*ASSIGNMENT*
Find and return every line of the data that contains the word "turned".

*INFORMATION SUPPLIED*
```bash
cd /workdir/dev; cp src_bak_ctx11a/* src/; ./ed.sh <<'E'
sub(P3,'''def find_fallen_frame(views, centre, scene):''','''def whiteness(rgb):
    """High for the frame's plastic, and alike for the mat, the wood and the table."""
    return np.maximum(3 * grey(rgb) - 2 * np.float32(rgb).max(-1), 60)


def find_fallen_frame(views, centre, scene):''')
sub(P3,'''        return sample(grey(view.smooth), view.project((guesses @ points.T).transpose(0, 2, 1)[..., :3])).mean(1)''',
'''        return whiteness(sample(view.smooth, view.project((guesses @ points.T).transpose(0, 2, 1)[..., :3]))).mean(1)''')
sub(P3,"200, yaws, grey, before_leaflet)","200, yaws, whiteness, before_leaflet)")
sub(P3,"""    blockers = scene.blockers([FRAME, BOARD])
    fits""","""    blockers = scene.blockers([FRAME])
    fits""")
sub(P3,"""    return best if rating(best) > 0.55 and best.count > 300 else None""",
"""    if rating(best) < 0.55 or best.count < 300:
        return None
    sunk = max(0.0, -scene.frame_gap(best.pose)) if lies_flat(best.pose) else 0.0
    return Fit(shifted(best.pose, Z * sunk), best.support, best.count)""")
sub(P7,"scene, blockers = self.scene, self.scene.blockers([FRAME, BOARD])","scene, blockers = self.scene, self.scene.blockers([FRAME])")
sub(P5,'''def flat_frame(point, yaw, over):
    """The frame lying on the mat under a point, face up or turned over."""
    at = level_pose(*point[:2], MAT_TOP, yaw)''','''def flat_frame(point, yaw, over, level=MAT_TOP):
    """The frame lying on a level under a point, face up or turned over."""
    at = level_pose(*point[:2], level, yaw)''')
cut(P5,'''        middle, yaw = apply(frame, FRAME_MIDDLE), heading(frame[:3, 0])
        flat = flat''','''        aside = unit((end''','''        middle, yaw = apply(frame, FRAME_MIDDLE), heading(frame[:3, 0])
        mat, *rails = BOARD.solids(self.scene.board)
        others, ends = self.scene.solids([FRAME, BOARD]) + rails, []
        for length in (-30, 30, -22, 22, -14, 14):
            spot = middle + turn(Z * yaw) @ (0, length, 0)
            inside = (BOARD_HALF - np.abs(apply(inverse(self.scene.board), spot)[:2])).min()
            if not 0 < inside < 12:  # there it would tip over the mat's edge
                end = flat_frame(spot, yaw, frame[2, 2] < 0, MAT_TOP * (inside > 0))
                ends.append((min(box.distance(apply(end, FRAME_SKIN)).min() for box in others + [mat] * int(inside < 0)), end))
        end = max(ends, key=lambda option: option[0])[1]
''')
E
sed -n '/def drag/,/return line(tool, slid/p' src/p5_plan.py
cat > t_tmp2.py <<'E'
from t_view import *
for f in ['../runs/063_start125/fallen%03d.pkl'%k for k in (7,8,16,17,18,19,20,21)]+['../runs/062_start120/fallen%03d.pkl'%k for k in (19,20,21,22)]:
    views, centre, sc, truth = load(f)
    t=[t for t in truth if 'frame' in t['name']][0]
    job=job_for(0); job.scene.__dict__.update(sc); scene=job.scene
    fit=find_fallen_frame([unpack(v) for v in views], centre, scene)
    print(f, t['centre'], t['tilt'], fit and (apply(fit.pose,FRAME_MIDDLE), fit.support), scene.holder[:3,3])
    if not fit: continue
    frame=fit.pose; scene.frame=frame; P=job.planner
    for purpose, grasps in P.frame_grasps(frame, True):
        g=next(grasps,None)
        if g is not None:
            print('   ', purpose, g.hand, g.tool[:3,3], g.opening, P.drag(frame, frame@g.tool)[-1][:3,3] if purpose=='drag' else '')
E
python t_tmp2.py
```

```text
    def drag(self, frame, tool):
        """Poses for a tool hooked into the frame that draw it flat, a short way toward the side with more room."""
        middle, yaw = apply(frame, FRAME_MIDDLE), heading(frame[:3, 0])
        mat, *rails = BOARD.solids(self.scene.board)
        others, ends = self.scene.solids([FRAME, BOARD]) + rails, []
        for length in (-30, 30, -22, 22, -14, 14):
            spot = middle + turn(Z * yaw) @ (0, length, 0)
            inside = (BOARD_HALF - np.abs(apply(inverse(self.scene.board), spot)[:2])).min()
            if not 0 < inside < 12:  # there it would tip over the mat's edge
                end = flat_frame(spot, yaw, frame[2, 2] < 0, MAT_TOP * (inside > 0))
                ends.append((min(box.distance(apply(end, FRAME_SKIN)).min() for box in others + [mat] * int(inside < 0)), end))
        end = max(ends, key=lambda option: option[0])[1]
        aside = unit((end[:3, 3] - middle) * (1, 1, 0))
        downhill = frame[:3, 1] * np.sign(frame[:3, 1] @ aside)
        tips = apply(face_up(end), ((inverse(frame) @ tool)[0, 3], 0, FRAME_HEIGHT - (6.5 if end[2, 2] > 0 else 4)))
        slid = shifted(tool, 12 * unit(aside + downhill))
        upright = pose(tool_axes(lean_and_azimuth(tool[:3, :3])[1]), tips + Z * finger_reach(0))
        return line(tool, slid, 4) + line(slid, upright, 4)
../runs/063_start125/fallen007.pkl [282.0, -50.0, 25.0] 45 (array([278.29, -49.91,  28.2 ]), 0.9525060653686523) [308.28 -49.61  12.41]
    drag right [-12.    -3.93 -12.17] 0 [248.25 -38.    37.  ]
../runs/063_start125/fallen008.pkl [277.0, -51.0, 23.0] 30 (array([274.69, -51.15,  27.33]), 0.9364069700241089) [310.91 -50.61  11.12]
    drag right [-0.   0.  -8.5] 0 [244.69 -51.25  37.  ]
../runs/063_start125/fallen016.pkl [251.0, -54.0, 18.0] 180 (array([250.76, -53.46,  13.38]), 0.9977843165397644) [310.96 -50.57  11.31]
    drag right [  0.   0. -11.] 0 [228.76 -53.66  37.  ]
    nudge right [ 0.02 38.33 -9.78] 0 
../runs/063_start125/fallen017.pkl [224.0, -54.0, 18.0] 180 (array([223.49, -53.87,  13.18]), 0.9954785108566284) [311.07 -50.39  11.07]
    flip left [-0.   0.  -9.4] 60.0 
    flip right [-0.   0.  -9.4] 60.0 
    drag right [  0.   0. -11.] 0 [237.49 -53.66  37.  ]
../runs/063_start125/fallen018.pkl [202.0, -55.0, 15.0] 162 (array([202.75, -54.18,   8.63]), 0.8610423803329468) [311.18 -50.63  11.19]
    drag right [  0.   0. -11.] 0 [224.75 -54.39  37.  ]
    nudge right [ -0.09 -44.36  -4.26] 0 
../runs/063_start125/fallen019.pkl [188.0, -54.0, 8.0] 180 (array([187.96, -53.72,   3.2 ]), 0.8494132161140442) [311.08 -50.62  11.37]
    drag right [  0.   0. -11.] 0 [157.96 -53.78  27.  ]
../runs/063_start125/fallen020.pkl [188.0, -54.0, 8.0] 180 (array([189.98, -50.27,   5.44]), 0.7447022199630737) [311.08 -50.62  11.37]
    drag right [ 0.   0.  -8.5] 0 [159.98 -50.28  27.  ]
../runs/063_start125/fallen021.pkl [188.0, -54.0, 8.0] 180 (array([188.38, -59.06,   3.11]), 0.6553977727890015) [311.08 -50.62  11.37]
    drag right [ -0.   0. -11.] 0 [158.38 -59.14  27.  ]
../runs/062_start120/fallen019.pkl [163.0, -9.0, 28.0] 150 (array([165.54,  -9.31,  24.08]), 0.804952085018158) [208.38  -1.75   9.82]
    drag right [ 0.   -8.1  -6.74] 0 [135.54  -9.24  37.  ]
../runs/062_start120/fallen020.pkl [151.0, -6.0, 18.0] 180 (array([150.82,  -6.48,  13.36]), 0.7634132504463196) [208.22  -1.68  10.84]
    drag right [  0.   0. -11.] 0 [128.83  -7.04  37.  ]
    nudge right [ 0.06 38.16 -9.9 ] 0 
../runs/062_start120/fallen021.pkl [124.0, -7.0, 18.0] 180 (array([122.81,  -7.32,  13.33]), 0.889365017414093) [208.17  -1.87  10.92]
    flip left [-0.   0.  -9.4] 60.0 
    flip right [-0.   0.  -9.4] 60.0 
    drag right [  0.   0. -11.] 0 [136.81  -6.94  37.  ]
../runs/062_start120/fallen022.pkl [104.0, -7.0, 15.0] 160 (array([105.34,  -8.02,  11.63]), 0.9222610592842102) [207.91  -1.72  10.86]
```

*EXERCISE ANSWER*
    """The frame lying on the mat under a point, face up or turned over."""
    """The frame lying on a level under a point, face up or turned over."""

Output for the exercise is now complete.